In Lordstown, an old auto plant reopens with a new face

LORDSTOWN, OHIO — Twenty years ago, this General Motors plant was humming with 10,000 men and women assembling vehicles within its expansive plant in the Mahoning Valley. Two years ago, they were still making cars, but those jobs had shrunk to 1,500, a slim fraction of that number, making the 6.2 million square foot building seem hollow and haunting.

Then came the news in the fall of 2018 that GM was shuttering the plant forever, and by March of last year, the last GM-made vehicle, a white Chevy Cruze LS with a black interior, rolled off the production line at the assembly line here.

Both locals and union workers on the assembly line openly wept.

Once again, the region felt the painful and familiar economic devastation they have been experiencing since Sept. 19, 1977, colloquially known as Black Monday, the day when thousands of men and women lost their jobs when all of the mills closed up and down the Steel Valley, all in one day.

“At that time, all hope was gone,” said Rep. Tim Ryan in an interview with the Washington Examiner. The Ohio Democrat tried desperately to convince GM to not idle the plant; when that didn’t work, he tried desperately for a new direction for the facility.

A shuttered GM Lordstown plant is seen in Ohio.
A shuttered GM Lordstown plant is seen in Ohio.

“I was hopeful — sometimes around here, hope is your only option.”

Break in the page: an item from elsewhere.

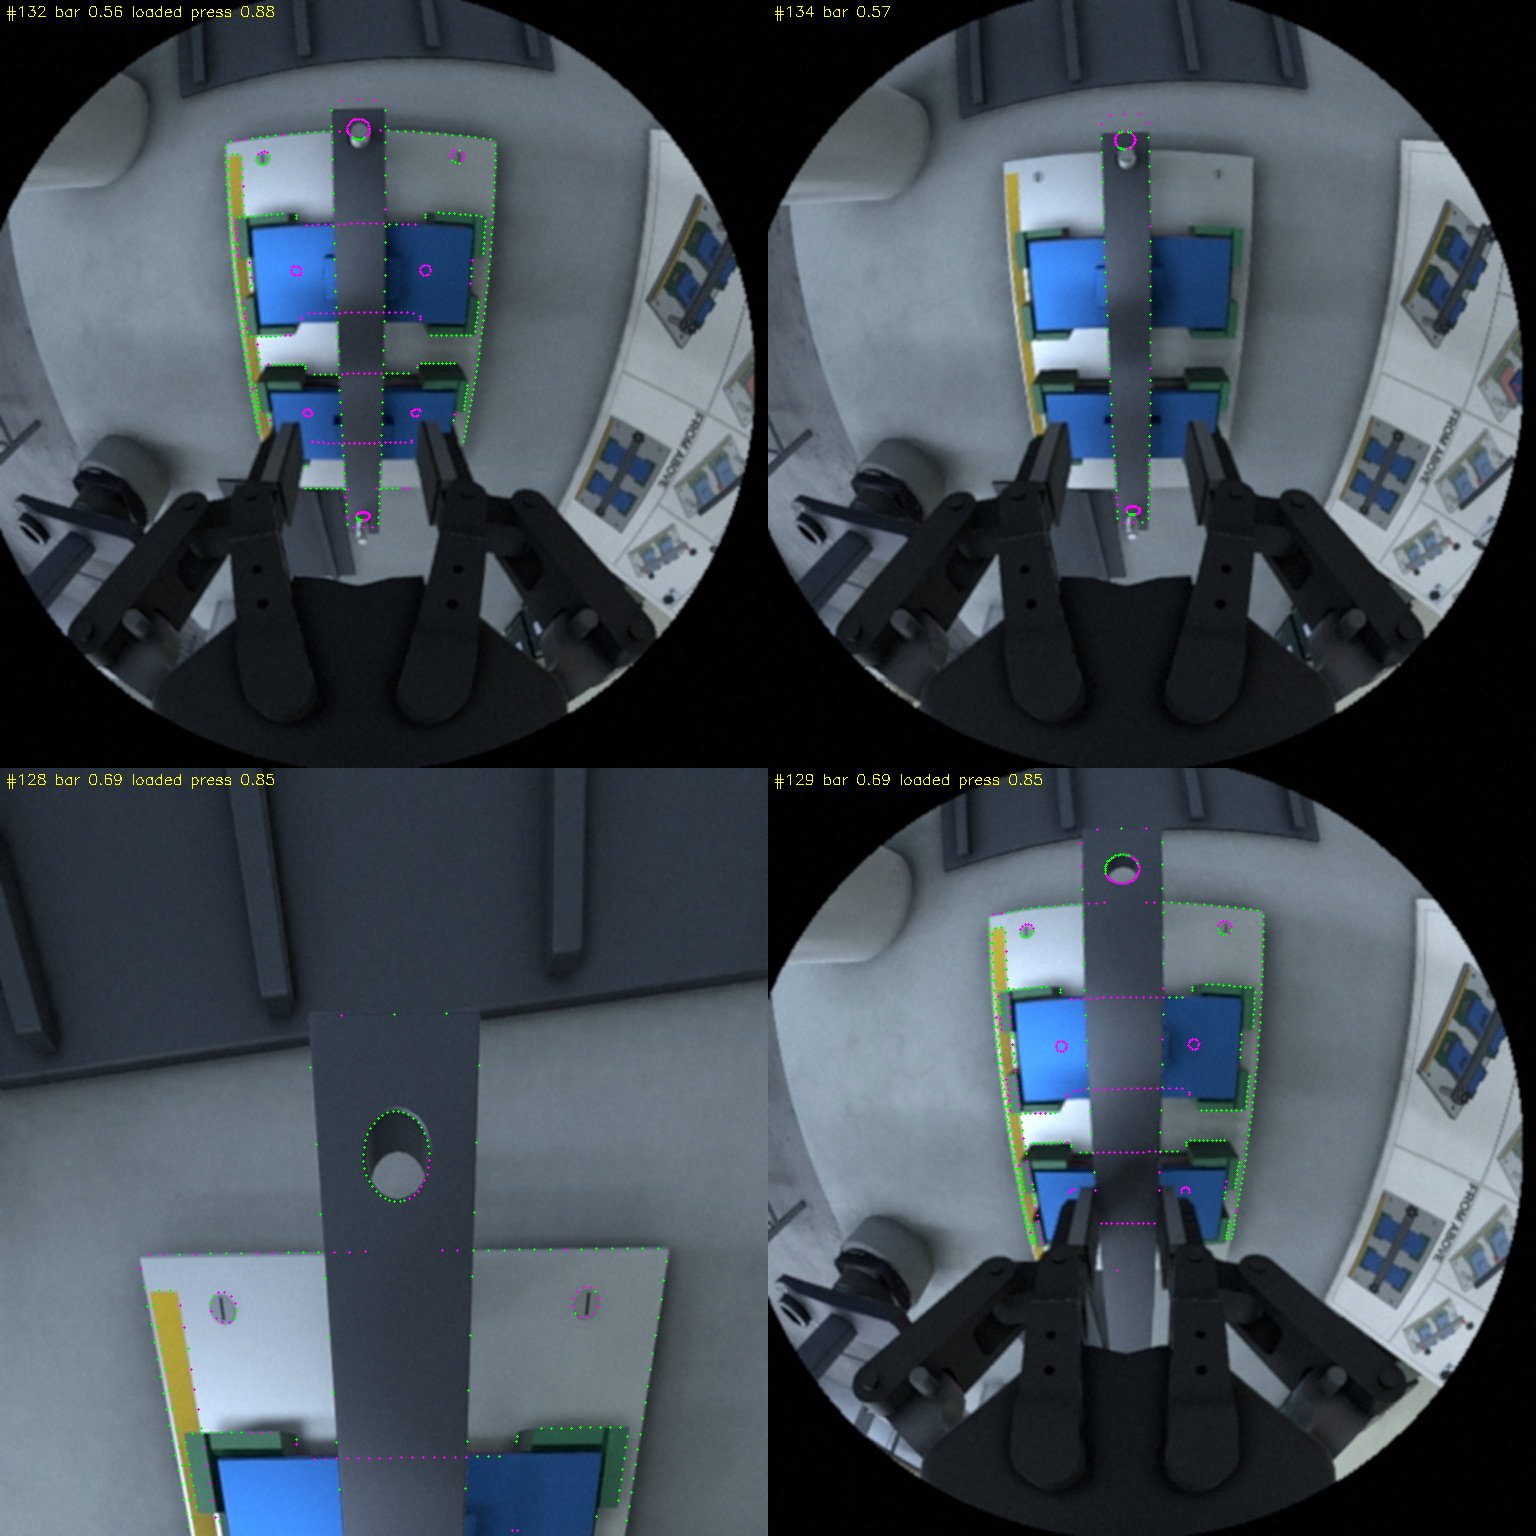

Just three months ago, a drive here showed that hope had given up, at least by the locals. An oversized “SAVE THE GM PLANT” sign written in black spray paint faced the highway. Scrolled over top of that aspiration was defeat; “R.I.P.,” it read.

Ryan didn’t just have hope; he said he had been working behind the scenes to bring life back to the plant, and a different manufacturing future to ‘the valley’ in the form of the production of electric vehicles.

That will all be unveiled today when the newly formed Lordstown Motors rolls out its first electric pickup truck, called the “Endurance,” at the plant.

“Welcome to voltage valley,” he said.

“We were just trying to do everything we can to help this company gets started,” said Ryan of Lordstown Motors, a $2.3-billion project that came out of a joint venture that GM formed with LG Chem to build an electrical battery plant here.

Ryan has been a staunch proponent in changing attitudes and attracting capital to Rust Belt regions for investment in high-tech manufacturing. In 2018, Ryan took Silicon Valley venture capitalists on a tour of Rust Belt cities from Youngstown to Toledo to change attitudes. In his “Comeback Cities” bus tour, he argued that the bulk of venture capital funds in our country goes to companies in three states (California, New York, and Massachusetts), while places like here in Ohio attract less than 2% of capital investment from venture funds.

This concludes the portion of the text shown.